遠隔地で心停止した患者のもとに、ドローンによって自動体外式除細動器(AED)を届けることの実現可能性を示した、シミュレーションによる研究の結果が明らかになった。トロント大学(カナダ)のJamal Chu氏らによると、ドローンによるAEDの搬送で、都市部と地方のいずれにおいても、救急要請の電話からAEDが心停止患者のもとに届くまでの時間が大幅に短縮することが示されたという。この研究結果は、米国心臓協会学術集会(AHA 2023、11月11~13日、米フィラデルフィア)で発表された。
AHAによると、毎年35万件以上の心停止が病院外で発生し、その生存率はわずか10%程度に過ぎないという。しかし、心停止状態でもAEDを使って心臓に電気ショックを与えれば、何割かの人を救える可能性がある。AHAは、必要に応じてAEDの使用を組み合わせた心肺蘇生法(CPR)をただちに受ければ、生存率は3倍に上昇する可能性があると推定している。しかし、院外心停止患者のうち、バイスタンダーによってAEDが使用された人の数は依然として少ないと研究者らは指摘している。特に、地方では、タイミングよくAEDにアクセスできないことが大きな障壁となっている。
Chu氏らは今回の研究で、米ノースカロライナ州の19の郡で発生した心停止患者のもとにAEDが届くまでの時間を、ドローンのネットワークによるAED運搬と従来の救急体制である地元のファーストレスポンダー〔救急医療サービス(EMS)スタッフ、消防隊員、警察官など〕が対応した場合とで比較するためのシミュレーションモデルを開発した。解析は2013~2019年にこれらの郡で発生した8,955件の院外心停止例を対象に行われた。このうち5,754件は都市部、3,201件は地方で発生した心停止例だった。
その結果、AEDが心停止患者のもとに届くまでの時間は、従来の救急体制の場合、都市部で平均6.9分、地方で平均9.4分であった。それに対し、ドローンによるAED運搬システムが最適化された場合、この時間は都市部で4分(42%の短縮)、地方では7分(24%の短縮)となることが示された。また、全てのファーストレスポンダーがAEDを保有し、AED搭載ドローンのシステムが最適化されているという2つの条件下で、5分以内にAEDが心停止患者のもとに届く確率は、都市部では24%から77%に、地方では10%から23%に向上することも示された。

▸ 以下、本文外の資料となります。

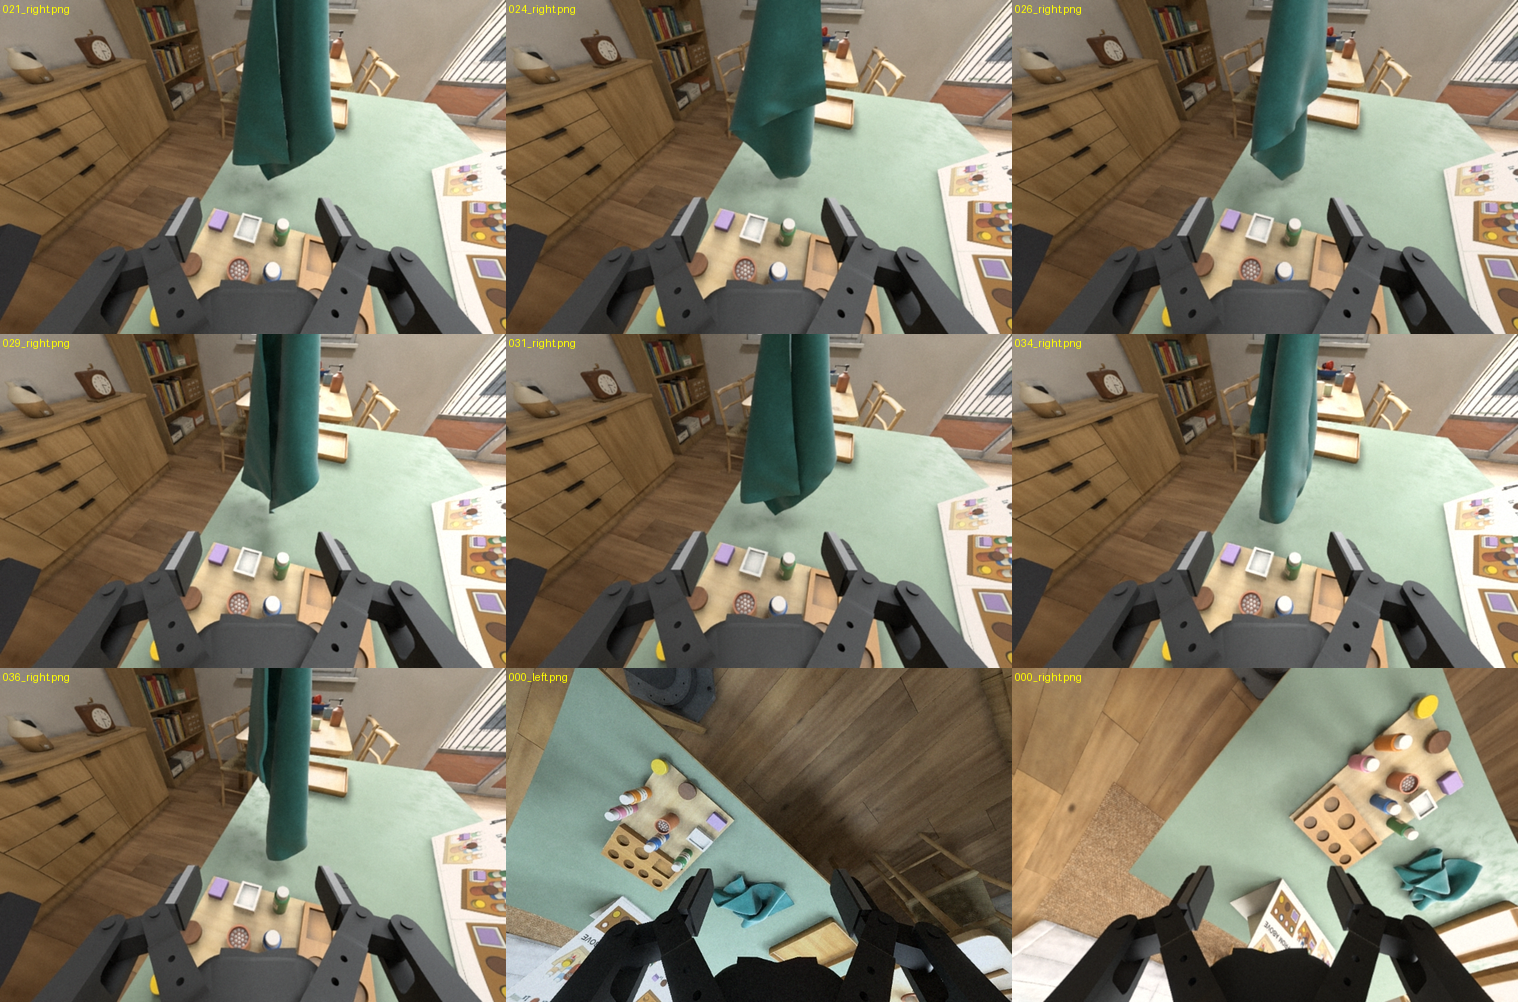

こうした結果を受けてChu氏らは、「全体として、ドローンのネットワークによって、解析した全ての郡の都市部と地方のいずれにおいても、救急要請からAED到着までの時間が有意に短縮することが示された」と結論付けている。またChu氏は、AHAのニュースリリースで、「都市部での改善度の方が地方よりも大きいことに少し驚いた。都市部に比べて地方ではEMSの対応に時間のかかることが以前から指摘されているが、われわれは、ドローンを使うことで地方での対応に要する時間が大きく短縮され、こうした不公平さを是正できるものと予測していた」と説明している。
ただし、Chu氏はこうしたドローンを用いたプログラムの導入には、「規制やインフラ、地域社会など、さまざまな面で多くの障壁がある」と指摘し、「例えば、われわれは今回、AEDが搬送された際には必ずバイスタンダーが回収して患者に使用すると仮定して解析した。しかし、そのような高いレベルでAEDを活用するには、ドローンのプログラムと地域の教育プログラムを一体化させる必要があるだろう」と述べている。